A cover image from the pulp magazine Bull's-Eye Detective
PulpFest
A cover image from the pulp magazine Bull's-Eye Detective

Those of us born after, say, 1950, probably aren’t terribly familiar with pulp magazines. But most anybody reading one today might get a jolt of déjà vu nonetheless.

From the 1920s through the ’40s, pulps like Amazing Stories, Weird Tales, and Black Mask were the nation’s primary outlet for short fiction – mysteries, Westerns, science fiction, and fantasy. The magazines were printed on cheap paper (“pulp”) and sold for 10, 15 or 20 cents each.
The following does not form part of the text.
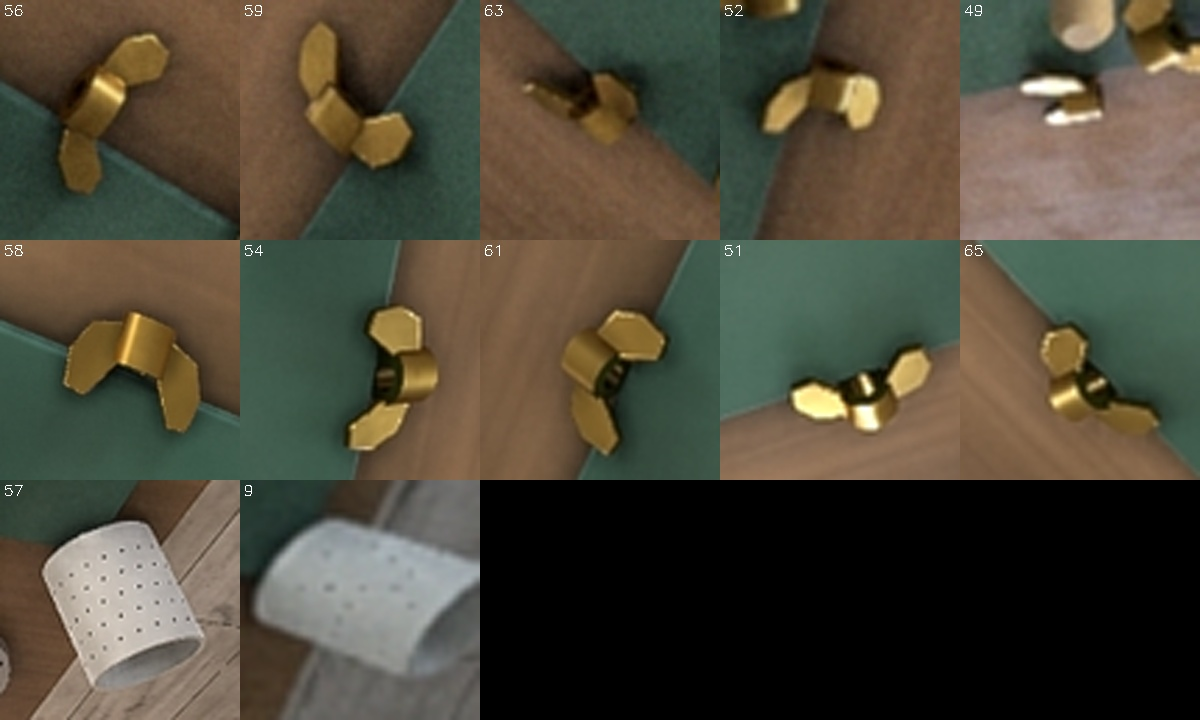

But while they were often considered low-brow entertainment, they provided outlets for many influential writers and set the tone for decades of popular culture to come.

A cover from Amazing Stories magazine
PulpFest
A cover from Amazing Stories magazine

With characters like Doc Savage, Tarzan, The Shadow, Buck Rogers, and detective Sam Spade, the pulps pioneered modern detective fiction and foreshadowed everything from “Star Wars” to superhero comics and the now-ubiquitous movies based on them.

“If Stephen King were writing say in the 1930s, he would have been published in a pulp magazine,” said Mike Chomko, a co-organizer of this week’s PulpFest 50. The four-day event, at the Doubletree by Hilton Hotel, in Cranberry, marks a half-century of conventions celebrating classic pulp magazines.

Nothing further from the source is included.